Brian Barton
Genetic pollution is the introduction of foreign or modified genes by humans into a wild genome, causing undesirable gene flow into wild populations. It is defined as the dispersal of contaminated altered genes from genetically engineered organisms to natural organisms, especially by cross-pollination.
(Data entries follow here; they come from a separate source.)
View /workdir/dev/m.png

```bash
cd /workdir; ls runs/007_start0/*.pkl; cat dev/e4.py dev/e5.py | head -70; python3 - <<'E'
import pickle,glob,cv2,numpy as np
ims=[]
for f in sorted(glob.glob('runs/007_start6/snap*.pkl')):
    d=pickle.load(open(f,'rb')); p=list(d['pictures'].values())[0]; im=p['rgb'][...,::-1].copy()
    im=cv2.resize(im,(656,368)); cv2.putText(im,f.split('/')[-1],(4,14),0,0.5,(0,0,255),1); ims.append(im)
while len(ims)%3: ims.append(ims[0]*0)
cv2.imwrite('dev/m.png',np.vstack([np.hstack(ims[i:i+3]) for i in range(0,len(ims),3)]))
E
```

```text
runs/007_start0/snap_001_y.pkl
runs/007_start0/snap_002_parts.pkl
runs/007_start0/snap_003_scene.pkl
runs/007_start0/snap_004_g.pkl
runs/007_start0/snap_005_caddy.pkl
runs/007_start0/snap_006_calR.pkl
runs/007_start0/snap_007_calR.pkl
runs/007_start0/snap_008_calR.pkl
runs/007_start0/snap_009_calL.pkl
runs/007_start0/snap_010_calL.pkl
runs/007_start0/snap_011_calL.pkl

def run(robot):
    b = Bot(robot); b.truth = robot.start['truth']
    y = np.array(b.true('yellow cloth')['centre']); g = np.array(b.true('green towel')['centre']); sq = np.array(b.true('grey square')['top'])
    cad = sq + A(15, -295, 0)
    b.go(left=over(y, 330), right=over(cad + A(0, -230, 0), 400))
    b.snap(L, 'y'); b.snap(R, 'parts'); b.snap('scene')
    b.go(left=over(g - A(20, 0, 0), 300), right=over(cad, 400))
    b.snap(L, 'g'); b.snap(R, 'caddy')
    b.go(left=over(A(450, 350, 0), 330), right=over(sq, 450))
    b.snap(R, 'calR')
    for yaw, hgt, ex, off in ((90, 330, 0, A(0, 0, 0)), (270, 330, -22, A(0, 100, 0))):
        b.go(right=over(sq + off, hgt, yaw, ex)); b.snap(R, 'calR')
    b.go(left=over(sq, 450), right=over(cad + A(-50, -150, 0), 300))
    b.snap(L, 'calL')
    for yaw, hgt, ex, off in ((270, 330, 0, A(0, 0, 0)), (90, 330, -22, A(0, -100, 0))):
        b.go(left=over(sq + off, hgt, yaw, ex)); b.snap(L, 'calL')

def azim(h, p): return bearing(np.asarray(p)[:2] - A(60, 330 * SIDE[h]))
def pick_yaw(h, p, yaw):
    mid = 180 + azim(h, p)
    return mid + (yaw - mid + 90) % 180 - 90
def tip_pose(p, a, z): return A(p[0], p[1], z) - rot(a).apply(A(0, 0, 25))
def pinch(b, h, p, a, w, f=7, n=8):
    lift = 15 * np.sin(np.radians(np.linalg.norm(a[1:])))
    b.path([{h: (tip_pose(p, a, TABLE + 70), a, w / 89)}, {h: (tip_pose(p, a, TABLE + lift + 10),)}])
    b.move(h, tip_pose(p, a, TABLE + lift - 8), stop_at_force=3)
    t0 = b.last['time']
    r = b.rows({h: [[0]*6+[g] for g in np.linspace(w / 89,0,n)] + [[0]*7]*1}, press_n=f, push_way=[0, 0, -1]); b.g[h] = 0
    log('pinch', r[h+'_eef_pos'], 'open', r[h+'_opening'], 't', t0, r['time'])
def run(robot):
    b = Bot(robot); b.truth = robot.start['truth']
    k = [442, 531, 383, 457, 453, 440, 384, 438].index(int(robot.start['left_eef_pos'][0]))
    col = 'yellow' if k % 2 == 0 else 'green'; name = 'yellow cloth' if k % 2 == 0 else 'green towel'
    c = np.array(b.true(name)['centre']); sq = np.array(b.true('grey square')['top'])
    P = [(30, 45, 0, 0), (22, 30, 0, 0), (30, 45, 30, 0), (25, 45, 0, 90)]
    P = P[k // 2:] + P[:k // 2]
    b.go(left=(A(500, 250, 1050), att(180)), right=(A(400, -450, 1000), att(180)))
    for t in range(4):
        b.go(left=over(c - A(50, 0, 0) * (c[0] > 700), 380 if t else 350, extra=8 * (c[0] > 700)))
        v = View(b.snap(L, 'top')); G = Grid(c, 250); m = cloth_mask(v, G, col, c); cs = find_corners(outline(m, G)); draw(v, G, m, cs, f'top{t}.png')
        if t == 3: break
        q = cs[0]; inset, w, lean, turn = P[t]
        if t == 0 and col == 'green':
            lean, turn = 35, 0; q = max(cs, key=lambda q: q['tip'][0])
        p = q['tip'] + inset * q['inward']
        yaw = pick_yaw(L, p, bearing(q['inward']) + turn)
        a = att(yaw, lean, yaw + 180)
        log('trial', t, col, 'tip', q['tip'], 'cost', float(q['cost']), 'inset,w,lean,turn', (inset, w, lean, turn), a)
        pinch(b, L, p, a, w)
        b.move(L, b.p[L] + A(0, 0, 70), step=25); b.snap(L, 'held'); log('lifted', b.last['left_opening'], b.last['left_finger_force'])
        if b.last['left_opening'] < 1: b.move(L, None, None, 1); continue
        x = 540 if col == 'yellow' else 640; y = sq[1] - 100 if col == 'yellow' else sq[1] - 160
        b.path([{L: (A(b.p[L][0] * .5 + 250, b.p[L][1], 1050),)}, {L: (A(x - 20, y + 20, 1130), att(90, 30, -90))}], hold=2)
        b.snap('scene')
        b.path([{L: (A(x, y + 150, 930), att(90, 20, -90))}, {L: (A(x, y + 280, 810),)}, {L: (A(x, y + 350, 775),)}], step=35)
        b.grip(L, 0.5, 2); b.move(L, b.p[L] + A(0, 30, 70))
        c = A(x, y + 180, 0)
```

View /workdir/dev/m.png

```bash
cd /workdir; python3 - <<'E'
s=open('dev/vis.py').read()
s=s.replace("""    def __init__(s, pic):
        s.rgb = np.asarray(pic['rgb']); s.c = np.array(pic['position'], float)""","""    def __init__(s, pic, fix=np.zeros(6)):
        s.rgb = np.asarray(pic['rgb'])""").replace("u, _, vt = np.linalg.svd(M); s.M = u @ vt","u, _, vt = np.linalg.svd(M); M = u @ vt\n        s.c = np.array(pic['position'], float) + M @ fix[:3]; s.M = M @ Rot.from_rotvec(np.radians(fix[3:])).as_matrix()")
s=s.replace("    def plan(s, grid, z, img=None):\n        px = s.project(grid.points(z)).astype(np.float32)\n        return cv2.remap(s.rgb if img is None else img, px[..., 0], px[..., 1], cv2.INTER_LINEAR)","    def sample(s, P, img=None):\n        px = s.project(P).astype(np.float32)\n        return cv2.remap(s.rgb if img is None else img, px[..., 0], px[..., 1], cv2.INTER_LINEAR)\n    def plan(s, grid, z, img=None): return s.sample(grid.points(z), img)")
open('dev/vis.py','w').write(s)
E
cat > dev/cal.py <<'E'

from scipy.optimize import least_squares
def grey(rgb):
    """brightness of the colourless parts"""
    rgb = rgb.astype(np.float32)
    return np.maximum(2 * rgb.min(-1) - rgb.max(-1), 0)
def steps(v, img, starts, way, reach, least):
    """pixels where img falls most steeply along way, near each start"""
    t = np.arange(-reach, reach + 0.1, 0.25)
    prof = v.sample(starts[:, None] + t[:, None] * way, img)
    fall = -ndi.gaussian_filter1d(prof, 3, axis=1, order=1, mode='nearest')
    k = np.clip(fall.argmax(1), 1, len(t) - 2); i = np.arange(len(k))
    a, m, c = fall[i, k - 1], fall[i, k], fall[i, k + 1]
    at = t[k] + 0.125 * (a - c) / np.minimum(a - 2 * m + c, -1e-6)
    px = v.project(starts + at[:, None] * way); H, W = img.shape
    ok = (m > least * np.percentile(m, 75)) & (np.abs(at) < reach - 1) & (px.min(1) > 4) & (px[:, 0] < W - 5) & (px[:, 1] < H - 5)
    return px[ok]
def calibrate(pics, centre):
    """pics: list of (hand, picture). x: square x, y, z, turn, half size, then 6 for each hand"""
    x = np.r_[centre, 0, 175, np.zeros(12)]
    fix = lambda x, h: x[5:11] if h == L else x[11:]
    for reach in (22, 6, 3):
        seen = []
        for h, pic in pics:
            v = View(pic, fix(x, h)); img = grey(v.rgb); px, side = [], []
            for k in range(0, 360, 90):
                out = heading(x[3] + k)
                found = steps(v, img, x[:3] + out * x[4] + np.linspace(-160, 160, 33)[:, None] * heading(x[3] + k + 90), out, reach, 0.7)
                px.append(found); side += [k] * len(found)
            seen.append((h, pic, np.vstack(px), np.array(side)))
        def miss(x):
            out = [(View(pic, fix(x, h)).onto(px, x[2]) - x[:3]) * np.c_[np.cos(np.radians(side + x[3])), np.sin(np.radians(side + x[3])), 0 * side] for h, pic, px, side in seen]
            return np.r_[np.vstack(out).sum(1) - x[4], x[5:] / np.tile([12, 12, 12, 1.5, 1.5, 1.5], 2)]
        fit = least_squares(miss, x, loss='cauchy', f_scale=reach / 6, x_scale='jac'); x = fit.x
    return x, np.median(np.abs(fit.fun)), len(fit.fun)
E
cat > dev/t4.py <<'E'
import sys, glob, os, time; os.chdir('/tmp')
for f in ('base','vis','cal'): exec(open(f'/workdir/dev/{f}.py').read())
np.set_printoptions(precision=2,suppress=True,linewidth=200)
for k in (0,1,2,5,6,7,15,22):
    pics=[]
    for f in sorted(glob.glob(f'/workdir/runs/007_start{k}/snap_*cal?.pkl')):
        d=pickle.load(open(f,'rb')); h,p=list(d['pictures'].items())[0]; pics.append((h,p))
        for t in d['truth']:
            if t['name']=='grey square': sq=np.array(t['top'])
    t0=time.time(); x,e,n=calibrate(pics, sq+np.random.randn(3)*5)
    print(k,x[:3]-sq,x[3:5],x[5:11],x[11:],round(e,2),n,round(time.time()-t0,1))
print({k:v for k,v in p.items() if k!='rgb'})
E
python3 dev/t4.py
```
Genetic pollution is often used to describe gene flow from genetically modified organisms (GMOs) to non-GMO organisms, which can lead to the emergence of superweeds and cause genetic pollution among other crops. It can also occur in animals, such as the breeding of farmed Atlantic salmon with wild Atlantic salmon, and has been a concern for conservation biologists and conservationists who aim to limit the impact of invasive species on wild indigenous species.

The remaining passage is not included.